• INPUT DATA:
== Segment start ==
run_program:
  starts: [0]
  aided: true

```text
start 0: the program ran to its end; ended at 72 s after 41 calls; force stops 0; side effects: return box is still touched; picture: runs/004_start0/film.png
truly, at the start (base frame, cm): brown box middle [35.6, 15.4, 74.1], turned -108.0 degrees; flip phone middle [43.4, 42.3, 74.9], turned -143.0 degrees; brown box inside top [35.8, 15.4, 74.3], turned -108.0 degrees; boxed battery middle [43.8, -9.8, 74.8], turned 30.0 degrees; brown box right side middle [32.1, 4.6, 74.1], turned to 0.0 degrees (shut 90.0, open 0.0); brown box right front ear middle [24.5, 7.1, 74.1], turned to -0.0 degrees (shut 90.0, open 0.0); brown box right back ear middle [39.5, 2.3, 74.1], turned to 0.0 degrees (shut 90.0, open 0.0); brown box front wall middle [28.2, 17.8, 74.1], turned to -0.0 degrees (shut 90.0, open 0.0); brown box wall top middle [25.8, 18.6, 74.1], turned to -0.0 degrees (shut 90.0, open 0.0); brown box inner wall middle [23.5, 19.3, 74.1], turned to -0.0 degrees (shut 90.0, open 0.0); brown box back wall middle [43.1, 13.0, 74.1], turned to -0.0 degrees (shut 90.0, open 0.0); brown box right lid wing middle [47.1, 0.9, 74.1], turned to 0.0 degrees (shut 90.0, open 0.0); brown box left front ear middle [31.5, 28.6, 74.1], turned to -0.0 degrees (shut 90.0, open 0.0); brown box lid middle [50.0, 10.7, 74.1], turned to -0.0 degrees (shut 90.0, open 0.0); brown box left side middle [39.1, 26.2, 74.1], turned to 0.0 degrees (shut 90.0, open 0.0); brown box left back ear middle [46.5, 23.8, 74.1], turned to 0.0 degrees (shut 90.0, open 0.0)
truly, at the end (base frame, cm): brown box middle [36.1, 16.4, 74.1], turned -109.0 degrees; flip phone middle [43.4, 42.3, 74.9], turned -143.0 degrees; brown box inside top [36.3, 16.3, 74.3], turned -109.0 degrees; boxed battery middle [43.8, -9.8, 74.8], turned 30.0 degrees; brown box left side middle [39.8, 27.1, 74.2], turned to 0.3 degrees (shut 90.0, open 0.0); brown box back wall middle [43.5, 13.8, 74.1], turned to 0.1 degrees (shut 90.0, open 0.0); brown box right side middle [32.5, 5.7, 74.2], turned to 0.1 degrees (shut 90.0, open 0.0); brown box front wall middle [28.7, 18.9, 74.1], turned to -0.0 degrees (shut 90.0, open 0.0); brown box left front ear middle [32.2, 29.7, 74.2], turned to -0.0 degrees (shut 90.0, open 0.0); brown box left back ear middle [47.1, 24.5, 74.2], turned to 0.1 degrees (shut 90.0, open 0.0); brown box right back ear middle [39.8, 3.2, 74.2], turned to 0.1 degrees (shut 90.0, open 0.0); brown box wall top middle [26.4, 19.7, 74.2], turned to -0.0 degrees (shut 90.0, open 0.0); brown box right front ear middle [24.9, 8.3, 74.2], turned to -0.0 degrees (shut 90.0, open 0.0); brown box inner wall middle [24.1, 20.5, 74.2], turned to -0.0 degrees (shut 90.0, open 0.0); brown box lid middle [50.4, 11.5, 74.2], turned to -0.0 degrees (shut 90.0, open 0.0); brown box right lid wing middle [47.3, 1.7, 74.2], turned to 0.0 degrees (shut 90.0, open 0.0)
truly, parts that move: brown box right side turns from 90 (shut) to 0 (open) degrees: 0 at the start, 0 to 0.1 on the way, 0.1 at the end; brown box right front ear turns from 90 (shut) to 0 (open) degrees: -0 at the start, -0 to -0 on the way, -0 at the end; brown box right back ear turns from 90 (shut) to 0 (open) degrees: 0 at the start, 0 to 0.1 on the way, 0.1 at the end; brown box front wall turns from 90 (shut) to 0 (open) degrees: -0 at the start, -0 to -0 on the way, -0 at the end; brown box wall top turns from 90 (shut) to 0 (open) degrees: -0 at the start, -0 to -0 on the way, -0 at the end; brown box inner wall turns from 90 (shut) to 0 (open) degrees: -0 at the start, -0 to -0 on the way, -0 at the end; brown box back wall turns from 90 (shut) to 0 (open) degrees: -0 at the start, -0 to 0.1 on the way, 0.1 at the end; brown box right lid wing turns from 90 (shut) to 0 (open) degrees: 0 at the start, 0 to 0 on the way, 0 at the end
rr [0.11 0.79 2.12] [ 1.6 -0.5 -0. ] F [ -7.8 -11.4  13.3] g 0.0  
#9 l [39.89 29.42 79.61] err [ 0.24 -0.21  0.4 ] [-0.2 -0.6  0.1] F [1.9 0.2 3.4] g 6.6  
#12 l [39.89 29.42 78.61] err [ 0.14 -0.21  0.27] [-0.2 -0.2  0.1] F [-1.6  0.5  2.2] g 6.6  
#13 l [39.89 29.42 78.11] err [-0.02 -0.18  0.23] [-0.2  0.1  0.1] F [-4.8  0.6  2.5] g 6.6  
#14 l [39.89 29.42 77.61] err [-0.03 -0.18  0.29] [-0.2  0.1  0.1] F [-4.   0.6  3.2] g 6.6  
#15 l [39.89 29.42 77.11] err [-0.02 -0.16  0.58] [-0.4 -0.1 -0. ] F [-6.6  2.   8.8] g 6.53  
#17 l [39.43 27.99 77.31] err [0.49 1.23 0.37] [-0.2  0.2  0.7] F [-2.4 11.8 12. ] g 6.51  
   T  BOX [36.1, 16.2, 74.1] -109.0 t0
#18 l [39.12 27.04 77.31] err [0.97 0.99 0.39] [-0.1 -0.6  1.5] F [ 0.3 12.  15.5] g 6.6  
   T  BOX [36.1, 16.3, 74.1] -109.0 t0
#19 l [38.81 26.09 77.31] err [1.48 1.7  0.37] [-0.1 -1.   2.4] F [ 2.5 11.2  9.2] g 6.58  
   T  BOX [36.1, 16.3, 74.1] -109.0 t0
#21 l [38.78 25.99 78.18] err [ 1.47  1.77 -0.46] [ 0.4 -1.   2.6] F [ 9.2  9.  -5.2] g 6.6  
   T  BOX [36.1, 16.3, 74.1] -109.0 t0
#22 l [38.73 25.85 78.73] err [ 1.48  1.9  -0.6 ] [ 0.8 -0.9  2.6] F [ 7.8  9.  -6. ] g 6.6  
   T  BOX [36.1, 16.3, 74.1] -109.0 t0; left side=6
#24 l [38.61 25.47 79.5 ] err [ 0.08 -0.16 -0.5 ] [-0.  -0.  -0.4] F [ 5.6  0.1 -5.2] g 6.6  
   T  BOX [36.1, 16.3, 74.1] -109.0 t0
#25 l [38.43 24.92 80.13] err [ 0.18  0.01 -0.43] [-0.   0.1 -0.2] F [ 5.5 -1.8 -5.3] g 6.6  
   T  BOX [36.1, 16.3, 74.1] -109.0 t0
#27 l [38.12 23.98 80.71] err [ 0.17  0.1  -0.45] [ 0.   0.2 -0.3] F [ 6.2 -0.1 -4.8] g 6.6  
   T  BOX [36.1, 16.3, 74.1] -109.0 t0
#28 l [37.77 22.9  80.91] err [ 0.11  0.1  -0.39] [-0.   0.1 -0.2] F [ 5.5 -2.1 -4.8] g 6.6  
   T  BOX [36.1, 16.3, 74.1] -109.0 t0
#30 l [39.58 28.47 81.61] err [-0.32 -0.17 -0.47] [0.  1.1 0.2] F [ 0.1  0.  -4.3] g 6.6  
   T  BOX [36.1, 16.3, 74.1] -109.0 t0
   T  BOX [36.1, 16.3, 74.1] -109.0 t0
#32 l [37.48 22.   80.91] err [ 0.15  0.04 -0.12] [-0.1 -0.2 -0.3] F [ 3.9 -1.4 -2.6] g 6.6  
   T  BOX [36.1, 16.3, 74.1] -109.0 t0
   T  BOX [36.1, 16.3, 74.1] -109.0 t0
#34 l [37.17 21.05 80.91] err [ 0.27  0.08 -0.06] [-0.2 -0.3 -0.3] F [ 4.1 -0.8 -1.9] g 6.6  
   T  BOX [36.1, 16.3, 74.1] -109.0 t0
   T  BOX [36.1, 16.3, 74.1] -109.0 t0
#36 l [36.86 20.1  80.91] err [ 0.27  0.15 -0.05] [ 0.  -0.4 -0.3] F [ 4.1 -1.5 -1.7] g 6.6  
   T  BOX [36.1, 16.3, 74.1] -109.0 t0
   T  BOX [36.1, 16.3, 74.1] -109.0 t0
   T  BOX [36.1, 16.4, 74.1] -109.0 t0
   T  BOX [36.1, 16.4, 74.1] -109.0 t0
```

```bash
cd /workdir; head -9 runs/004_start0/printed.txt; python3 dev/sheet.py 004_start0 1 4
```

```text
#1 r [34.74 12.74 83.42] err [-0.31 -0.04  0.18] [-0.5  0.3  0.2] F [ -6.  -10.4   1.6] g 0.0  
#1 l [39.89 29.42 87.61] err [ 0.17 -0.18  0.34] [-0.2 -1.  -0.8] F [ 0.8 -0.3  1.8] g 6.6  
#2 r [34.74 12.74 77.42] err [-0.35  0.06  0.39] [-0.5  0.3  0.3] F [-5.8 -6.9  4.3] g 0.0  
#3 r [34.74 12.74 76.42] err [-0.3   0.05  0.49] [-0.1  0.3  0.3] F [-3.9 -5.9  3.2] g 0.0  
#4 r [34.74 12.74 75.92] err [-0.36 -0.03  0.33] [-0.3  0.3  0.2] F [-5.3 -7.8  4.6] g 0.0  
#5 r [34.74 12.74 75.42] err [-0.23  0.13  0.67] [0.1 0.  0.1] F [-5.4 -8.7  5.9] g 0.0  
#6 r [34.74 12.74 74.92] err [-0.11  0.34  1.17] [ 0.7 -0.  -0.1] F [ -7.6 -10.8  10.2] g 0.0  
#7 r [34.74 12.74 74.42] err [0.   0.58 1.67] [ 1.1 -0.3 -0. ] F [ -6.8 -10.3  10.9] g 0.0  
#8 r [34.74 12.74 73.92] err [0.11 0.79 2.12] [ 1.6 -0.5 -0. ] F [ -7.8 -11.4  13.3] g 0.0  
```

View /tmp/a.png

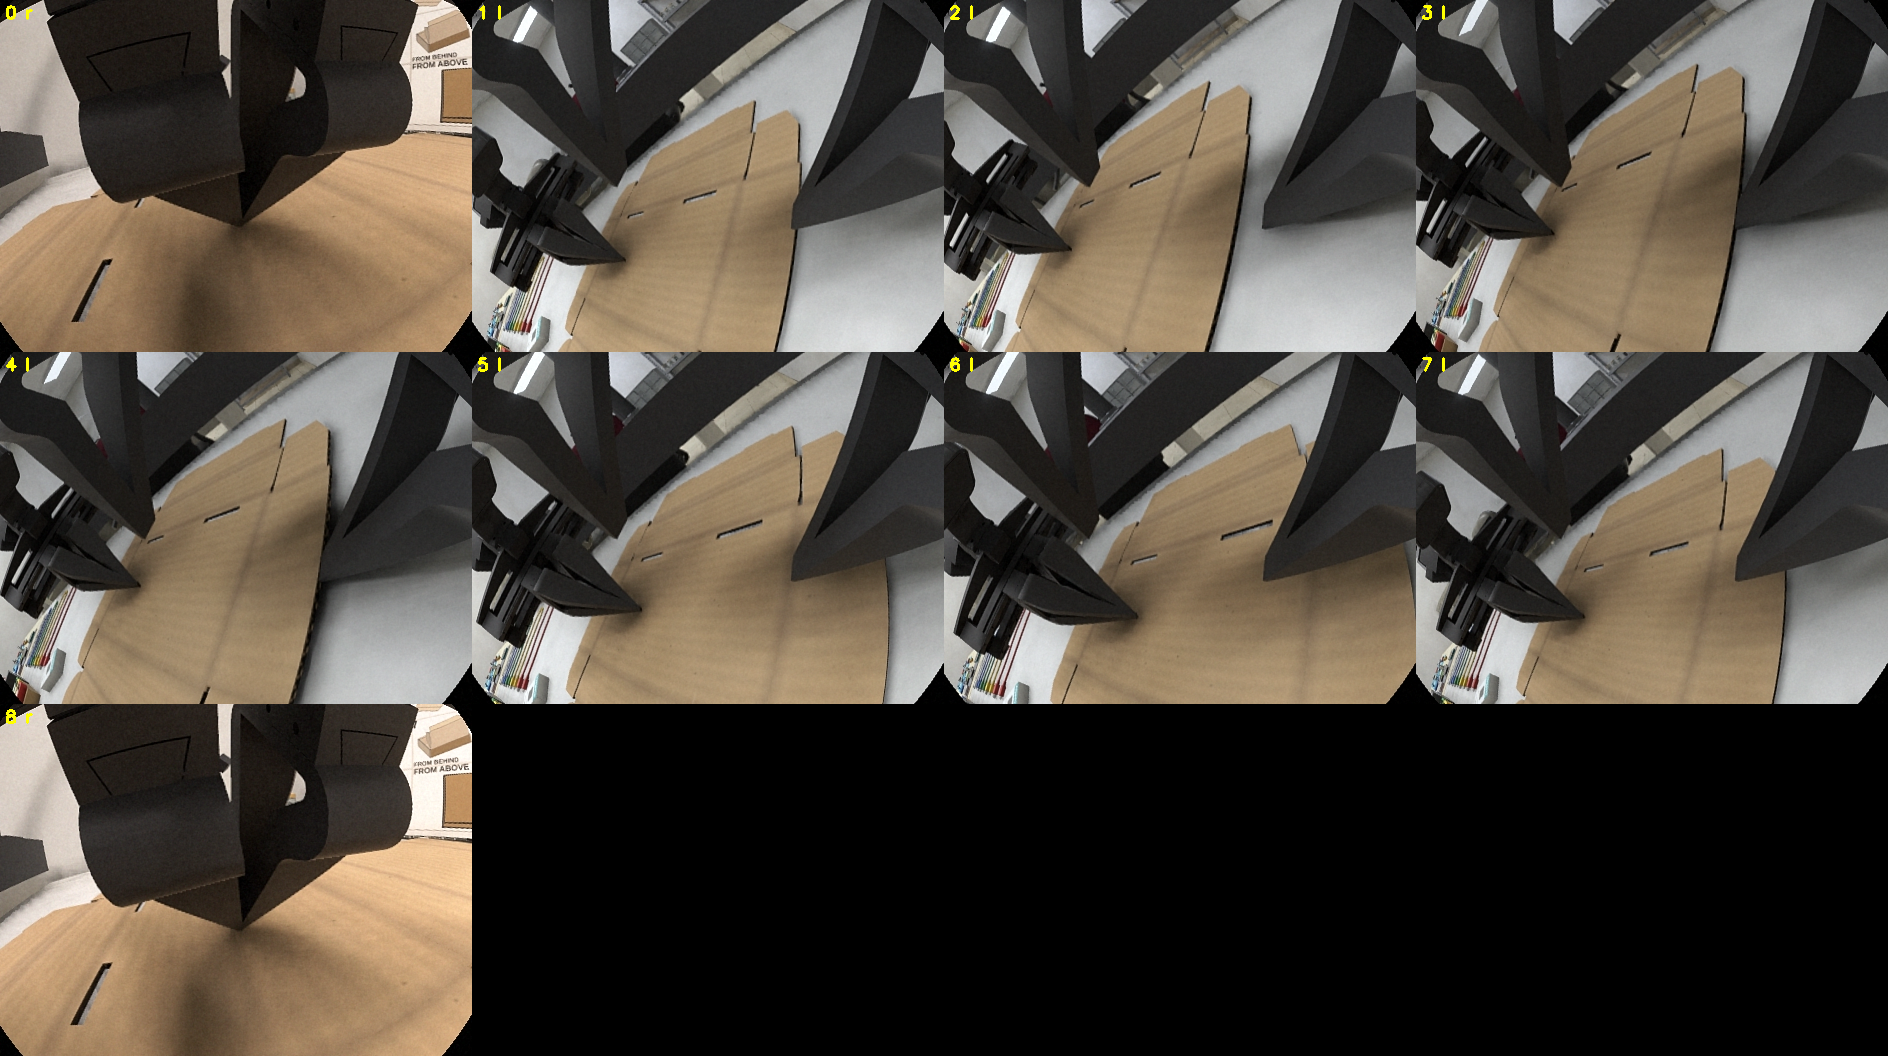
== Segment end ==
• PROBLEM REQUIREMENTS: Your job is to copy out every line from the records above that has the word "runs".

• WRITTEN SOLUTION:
start 0: the program ran to its end; ended at 72 s after 41 calls; force stops 0; side effects: return box is still touched; picture: runs/004_start0/film.png
cd /workdir; head -9 runs/004_start0/printed.txt; python3 dev/sheet.py 004_start0 1 4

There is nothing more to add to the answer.